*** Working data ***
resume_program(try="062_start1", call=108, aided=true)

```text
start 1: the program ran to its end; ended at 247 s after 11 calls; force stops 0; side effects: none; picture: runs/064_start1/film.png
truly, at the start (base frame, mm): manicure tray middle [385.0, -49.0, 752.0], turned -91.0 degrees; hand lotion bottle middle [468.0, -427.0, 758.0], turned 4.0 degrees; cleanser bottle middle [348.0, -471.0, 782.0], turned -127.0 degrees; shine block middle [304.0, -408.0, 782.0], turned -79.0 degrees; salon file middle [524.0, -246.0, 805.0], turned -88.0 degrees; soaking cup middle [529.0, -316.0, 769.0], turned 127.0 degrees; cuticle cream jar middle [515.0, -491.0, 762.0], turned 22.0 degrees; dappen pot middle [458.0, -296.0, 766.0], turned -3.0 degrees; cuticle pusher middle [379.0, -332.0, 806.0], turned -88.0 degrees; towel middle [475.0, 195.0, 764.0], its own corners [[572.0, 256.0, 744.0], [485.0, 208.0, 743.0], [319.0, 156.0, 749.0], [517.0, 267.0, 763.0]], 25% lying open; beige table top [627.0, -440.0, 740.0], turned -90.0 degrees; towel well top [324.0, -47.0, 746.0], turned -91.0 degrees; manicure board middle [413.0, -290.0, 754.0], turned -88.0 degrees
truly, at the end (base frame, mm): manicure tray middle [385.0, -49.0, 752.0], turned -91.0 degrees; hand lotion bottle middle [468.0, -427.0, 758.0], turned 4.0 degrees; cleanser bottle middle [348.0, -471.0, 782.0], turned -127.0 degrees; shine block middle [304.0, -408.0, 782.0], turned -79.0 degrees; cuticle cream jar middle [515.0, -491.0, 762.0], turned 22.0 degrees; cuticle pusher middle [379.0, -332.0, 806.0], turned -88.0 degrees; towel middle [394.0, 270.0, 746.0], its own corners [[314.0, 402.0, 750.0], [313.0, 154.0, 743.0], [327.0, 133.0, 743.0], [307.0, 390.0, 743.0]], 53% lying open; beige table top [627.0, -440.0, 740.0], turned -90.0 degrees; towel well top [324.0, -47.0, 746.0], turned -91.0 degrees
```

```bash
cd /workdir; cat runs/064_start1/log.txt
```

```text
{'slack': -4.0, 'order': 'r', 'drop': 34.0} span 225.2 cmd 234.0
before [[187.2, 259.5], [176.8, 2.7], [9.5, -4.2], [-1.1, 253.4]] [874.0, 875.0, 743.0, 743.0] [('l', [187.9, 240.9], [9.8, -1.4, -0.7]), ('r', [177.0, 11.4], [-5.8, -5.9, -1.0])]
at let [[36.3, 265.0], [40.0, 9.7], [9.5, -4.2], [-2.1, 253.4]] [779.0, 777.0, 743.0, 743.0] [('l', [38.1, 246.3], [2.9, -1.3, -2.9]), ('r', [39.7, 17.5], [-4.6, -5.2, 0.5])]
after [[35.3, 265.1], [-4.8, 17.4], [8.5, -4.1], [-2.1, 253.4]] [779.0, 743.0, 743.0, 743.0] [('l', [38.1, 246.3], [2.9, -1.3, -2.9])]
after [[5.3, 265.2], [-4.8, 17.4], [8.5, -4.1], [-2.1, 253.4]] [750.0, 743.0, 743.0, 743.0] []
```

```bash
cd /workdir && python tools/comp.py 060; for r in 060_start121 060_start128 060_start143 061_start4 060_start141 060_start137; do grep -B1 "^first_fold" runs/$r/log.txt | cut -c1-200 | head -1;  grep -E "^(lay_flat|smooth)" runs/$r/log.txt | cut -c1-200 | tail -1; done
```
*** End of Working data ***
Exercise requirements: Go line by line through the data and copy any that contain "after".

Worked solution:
start 1: the program ran to its end; ended at 247 s after 11 calls; force stops 0; side effects: none; picture: runs/064_start1/film.png
after [[35.3, 265.1], [-4.8, 17.4], [8.5, -4.1], [-2.1, 253.4]] [779.0, 743.0, 743.0, 743.0] [('l', [38.1, 246.3], [2.9, -1.3, -2.9])]
after [[5.3, 265.2], [-4.8, 17.4], [8.5, -4.1], [-2.1, 253.4]] [750.0, 743.0, 743.0, 743.0] []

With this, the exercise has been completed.